Eine einschneidende Begegnung
Der Autor des vorliegenden Romans, Nicol Ljubić, schaffte es nach mehreren Auszeichnungen für seine Reportagen im Jahr 2011 mit seinem Roman "Meeresstille" auf die Longlist für den Deutschen Buchpreis. Danach hörte man lange wenig von ihm. Das lag daran, dass er insgesamt fünf lange Jahre an dem nun erschienenen Roman "Ein Mensch brennt" gearbeitet hat, ein Roman, der zwischen 1975 und 1977 spielt, vor dem Hintergrund einer Zeit, die man später als den Deutschen Herbst bezeichnete und der anhand einer Familiengeschichte das Leben des Umweltaktivisten Hartmut Gründler schildert. Der Rezensent kann sich selbst noch sehr gut nicht nur an jene bleiernen Jahre erinnern, sondern auch an Hartmut Gründler selbst, dessen Aktionen in der noch jungen Umwelt- und Bürgerinitiativbewegung nicht immer unumstritten waren.
Erzählt wird die Geschichte von dem mittlerweile 44-jährigen Hanno Kelsterberg. Schon seit langer Zeit in therapeutischer Behandlung, versucht er Jahrzehnte später, jener dramatischen Geschichte auf die Spur zu kommen, die sein Leben nicht nur verändert hat, sondern beinahe vollkommen zerstört hätte.
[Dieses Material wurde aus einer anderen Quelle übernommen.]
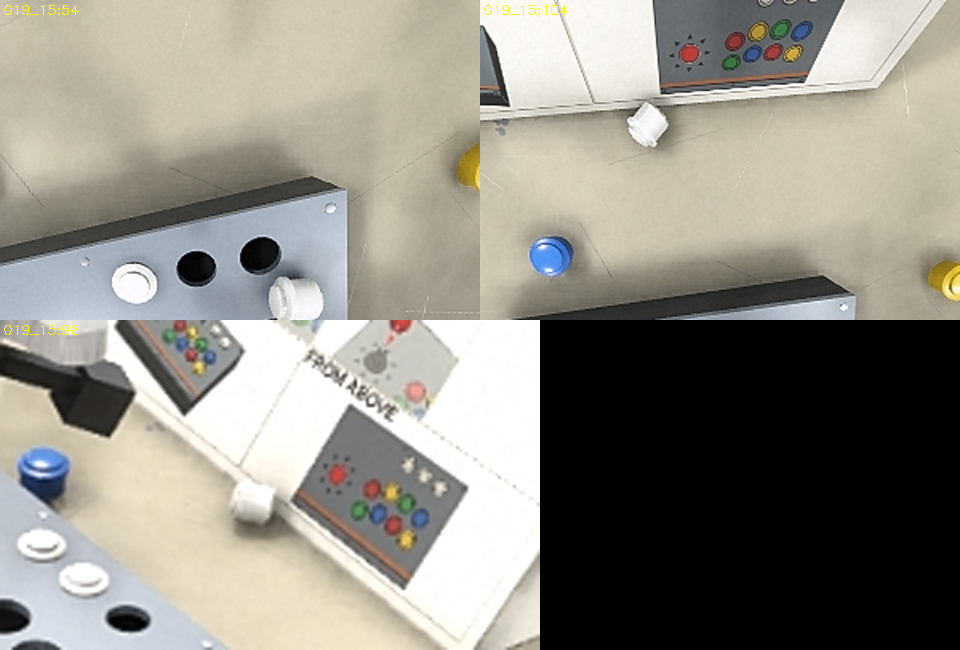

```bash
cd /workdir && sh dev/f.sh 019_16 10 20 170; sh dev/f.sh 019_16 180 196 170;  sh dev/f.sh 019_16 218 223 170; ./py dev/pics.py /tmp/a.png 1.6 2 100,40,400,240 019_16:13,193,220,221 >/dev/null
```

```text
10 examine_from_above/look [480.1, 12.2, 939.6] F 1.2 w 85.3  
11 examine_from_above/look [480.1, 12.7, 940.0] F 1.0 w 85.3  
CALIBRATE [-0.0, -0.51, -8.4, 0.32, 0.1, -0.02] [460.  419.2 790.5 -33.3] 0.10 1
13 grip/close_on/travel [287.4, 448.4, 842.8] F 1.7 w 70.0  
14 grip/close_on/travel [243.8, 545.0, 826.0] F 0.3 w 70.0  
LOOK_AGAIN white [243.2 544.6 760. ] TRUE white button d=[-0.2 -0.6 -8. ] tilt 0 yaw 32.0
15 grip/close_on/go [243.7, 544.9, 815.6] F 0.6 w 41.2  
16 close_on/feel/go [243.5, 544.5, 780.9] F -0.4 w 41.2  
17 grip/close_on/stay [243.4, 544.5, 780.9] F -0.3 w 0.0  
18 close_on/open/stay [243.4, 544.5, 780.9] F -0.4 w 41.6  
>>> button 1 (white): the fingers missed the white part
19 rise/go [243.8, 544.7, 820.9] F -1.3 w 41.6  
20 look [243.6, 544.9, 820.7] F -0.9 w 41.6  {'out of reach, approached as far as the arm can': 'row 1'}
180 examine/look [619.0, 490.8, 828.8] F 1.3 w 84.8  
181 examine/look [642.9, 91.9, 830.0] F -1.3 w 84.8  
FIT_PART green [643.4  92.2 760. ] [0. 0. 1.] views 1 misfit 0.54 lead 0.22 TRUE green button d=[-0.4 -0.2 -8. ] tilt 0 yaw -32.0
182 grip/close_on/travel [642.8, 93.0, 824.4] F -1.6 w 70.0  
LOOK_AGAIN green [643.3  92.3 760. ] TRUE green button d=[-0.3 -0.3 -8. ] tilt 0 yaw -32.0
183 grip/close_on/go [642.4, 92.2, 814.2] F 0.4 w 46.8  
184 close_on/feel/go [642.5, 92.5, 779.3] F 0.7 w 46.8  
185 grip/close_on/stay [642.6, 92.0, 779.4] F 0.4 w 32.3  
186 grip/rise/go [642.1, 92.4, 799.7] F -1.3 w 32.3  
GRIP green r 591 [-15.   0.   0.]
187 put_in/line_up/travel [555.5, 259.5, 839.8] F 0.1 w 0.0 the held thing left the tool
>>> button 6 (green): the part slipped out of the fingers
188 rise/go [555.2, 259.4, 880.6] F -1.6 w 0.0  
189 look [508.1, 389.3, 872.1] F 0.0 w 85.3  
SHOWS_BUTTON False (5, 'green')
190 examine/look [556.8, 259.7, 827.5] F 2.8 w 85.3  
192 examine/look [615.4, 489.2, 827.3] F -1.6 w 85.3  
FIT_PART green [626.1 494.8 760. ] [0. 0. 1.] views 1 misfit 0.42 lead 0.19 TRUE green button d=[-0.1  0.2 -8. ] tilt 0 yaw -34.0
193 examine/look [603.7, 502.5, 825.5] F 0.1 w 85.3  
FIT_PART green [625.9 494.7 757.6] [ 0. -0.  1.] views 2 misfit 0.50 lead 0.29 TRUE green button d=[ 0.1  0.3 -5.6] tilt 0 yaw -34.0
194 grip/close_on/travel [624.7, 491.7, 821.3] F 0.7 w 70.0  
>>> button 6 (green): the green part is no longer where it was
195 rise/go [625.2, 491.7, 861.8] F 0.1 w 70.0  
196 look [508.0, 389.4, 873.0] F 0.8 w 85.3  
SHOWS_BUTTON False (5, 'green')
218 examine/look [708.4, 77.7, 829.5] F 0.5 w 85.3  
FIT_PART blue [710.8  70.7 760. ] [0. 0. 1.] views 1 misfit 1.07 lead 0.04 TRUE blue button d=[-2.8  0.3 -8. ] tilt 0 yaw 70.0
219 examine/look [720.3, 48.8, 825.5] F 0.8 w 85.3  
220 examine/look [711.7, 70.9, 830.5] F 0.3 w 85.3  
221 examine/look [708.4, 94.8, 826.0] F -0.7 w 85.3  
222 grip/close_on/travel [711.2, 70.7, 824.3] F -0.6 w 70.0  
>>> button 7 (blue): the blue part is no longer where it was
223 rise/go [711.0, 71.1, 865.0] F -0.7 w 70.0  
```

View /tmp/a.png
Hanno Kelsterberg war 1975 gerade einmal zehn Jahre alt, als seine Eltern dem Tübinger Lehrer Hartmut Gründler ein Zimmer in ihrem Haus vermieteten. Schon bald sollte dieser Einzug das Leben der Familie verändern. Denn besonders Hannos Mutter wird schnell vom Denken Gründlers beeinflusst. Sie stellt die Ernährung der Familie auf die von Gründler bevorzugte Waerland-Kost um und kommt zum ersten Mal in ihrem Leben mit Politik und der Umweltschutzbewegung in Verbindung.
Und weil sie sich schon bald insgeheim in den fanatischen Umweltaktivisten verliebt, tut sie alles für ihn und entfremdet sich von ihrer Familie. Dass sie ihn auch über drei Jahrzehnte nach Gründlers Selbstverbrennung am Buß- und Bettag 1977 in Hamburg verteidigt und verbissen sein Andenken hochhält, muss der über sein Leben schreibende Hanno erschüttert feststellen, als er im Rahmen seiner Recherche seine sterbende Mutter besucht, und in Sachen Gründler nach wie vor keinen Zugang zu ihr findet.
Es ist die Katastrophe von Fukushima, die 2011 den Autor Ljubić und damit seinen Ich-Erzähler Hanno Kelsterberg auf die Idee kommen lässt, vor dem Hintergrund des Deutschen Herbstes mit seinen dramatischen im Buch alle beschriebenen Vorkommnissen (RAF, Mogadishu, Schleyer-Entführung usw.) sich auf die Spurensuche nach Hartmut Gründler zu begeben, eingebettet in eine überzeugend erzählte Familiengeschichte. Er schildert das, was im kleinen Hanno in den Jahren 1975 -1977 vorgeht, genauso überzeugend, wie die Suche des erwachsenen Hanno nach seiner Geschichte und der Bedeutung der Person Gründlers.
Hanno versucht durch den Rückblick letztlich das ganze Buch hindurch zu verstehen, wie die schillernde Figur des Umweltaktivisten Hartmut Gründler mitverantwortlich für das ihn und seine Kindheit zerstörende Ende der Ehe seiner Eltern war.
Obwohl Ljubićs Roman hauptsächlich in der Vergangenheit spielt, hat er doch angesichts der nach wie vor bestehenden Bedrohungen der Umwelt durch Atomkraft und andere Gefährdungen und der intensiven Debatten, wie man sich dem entgegenstellen kann und welche Mittel dabei legitim sind, eine aktuelle Bedeutung. Wieviel sind Menschen zu opfern bereit, um einer Idee zu folgen? Zählt das Wohl Einzelner, wenn das ganze Gemeinwohl auf dem Spiel steht?
Alte und immer sehr aktuelle Fragen, die Ljubić zwischen den Zeilen aufwirft und die seinen Roman nicht nur zu einem lehrreichen Zeitzeugnis machen, sondern auch zu einem gelungenen literarischen Beitrag über die Bedeutung und die Grenzen politischen Engagements.
Ein auch sprachlich ansprechender Roman, den ich gerne empfehle. Er hat mich zurückgeführt in mein eigenes Denken und Handeln in jenen Jahren, als ich als Student auch in der damals noch jungen Bürgerinitiativbewegung aktiv war.